Oh, and it would be nice in multiplayer to be able to see the tooltip showing where other players are despite distance. Or maybe to leave infinite marker torches around, or something. On my server and other ones I’ve played on it’s been fairly difficult to find locations of interest “follow the clouds, then when you get the big hill, follow the sun” etc.

I’m taking the server down, as my little machine (it’s just a Mac Mini I use to watch movies with on my projector) can’t really handle the load anymore. It was a fun little experiment, and I’ll keep the world saved on the disk so we can port it elsewhere some time.

I don’t buy games but I bought a copy :slight_smile:

just saw this on the Reddit front page, all I can say is wow!

http://i.imgur.com/TvkCU.png

that guy has WAAAYYY too much freetime :wink:

Given that minecraft save-files are java Serializables, people are writing editors to generate such huge structures through code.

Well, that’s only true for Minecraft classic. The above screenshot is in an “infinite” map which is not simply a Serializable anymore (check the absurd amount of folders/files in ~/.minecraft/saves/World1)

Of course, he could’ve written a converter, but I haven’t seen documentation (official or otherwise) on the new save format yet …

[quote=“woogley,post:173,topic:33567”]
It’s out there - I totally crashed the client with dynamite trees ;D

http://www.hayles.demon.co.uk/tempPix/Untitled-1.jpg

Edit: forgot pic!

@SimonH that is fantastic. I finally found some documentation, so maybe now I can start toying with non-classic versions of the game … :slight_smile:

Never ever do that, people. It’s a horrible mistake, and you WILL regret it when you want to change the code structure.

Sure, you can override the actual serialization, but then you’re really better own writing your own from scratch.

Elaborate. Did it just cause issues when you ended up changing it a lot? What exactly happened?

If you save your data with class X, and modify class X, you cannot load your data anymore.

Basically, your application-model becomes carved in stone. Every modification you make will break all saved files. It’s a good idea to keep your data-format independent of your code structure, because both are likely to change.

Yeah, that’s always been my experience with Seriali(s/z)ation as well. Ever time I think “it’ll be ok this time”, and convince myself that this particular usage will actually hold up, or that I can structure things so that it won’t be an issue. Or that it’ll only be a temporary stop-gap until I can add in proper persistance later. Every time it ends up being a much bigger burden than just manually saving/loading to some custom binary (or even text) form.

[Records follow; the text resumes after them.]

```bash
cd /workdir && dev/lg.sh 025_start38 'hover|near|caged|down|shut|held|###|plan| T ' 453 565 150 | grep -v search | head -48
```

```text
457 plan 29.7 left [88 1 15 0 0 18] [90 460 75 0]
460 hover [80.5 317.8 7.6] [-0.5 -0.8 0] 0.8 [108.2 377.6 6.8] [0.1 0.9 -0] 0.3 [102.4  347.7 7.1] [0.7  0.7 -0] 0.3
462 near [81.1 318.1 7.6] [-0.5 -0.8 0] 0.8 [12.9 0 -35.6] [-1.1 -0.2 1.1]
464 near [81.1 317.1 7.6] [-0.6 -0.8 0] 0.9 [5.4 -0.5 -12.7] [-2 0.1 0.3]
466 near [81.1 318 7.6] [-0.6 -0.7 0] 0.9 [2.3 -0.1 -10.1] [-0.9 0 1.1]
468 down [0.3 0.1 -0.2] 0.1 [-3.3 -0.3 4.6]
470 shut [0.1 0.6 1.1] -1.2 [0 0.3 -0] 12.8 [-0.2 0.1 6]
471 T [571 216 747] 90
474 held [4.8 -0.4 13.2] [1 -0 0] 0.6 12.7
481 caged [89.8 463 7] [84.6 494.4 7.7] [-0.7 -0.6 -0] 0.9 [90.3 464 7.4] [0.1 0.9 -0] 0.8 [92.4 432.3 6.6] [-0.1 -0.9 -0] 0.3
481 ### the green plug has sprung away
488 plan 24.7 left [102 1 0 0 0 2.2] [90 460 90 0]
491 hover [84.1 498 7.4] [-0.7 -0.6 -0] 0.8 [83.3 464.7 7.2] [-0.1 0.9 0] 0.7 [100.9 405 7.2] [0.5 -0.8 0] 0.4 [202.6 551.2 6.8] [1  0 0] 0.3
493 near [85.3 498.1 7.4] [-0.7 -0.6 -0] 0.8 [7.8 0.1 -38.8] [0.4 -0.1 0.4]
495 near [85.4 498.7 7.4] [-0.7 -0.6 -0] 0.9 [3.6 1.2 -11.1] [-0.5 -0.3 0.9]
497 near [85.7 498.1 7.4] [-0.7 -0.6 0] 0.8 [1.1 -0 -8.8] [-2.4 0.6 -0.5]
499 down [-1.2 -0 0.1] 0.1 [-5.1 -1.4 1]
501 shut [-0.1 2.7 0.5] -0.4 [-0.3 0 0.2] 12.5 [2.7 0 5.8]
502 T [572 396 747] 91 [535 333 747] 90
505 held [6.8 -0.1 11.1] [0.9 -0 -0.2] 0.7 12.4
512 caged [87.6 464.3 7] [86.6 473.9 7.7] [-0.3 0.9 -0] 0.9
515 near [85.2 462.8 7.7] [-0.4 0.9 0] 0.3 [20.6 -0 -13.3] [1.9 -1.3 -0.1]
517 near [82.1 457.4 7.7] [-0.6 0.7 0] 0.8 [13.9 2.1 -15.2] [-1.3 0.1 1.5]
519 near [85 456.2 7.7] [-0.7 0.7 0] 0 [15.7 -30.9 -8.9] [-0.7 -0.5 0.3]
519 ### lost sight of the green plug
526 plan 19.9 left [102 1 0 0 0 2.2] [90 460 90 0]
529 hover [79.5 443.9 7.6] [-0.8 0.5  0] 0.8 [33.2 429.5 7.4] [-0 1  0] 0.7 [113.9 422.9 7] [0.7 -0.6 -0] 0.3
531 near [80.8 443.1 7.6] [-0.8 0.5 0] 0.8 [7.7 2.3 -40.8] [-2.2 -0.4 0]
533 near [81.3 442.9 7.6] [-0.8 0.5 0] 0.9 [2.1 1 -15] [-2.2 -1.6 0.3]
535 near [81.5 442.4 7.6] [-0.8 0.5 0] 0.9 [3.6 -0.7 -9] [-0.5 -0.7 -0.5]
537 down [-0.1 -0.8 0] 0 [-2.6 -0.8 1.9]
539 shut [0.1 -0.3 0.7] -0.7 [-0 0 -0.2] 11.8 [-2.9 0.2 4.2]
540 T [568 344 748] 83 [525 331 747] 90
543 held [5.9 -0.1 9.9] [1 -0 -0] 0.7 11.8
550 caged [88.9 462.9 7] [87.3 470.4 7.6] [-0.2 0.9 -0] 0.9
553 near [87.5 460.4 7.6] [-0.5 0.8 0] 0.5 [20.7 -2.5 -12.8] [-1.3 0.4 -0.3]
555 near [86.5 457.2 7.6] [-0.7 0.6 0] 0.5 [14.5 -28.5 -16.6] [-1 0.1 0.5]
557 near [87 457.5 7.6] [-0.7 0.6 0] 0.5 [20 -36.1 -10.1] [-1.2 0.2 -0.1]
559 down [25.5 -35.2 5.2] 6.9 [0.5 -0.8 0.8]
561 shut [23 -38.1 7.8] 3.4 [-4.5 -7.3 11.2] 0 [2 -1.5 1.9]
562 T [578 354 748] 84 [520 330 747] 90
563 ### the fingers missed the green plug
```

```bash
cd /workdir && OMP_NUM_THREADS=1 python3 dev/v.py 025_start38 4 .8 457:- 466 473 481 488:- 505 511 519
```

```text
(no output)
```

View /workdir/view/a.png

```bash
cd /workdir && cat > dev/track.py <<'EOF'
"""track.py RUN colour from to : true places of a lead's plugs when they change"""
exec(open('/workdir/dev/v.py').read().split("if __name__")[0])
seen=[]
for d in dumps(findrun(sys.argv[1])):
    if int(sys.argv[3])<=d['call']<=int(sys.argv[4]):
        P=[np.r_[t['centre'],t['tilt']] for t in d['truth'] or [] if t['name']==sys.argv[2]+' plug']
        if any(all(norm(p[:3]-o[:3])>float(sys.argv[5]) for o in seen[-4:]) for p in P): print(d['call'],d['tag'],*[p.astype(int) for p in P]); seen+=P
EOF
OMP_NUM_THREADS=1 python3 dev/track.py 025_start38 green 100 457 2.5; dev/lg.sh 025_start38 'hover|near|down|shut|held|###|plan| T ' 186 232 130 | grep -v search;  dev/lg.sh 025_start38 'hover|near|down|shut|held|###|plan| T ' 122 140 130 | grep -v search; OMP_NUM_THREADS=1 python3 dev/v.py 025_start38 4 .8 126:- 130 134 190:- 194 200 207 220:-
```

I’m back using it again for Albion, but only as a wire protocol between identical versions so hopefully I won’t ever have to deal with old versions. But even this isn’t ideal as it’s rather inefficient and bulky, and I can’t easily log incomming/outgoing packets in a generic way like I could with a custom format.

Can’t you just set serialVersionID to something and keep it that way? I has always worked or me. Maybe I just haven’t changed my save files enough.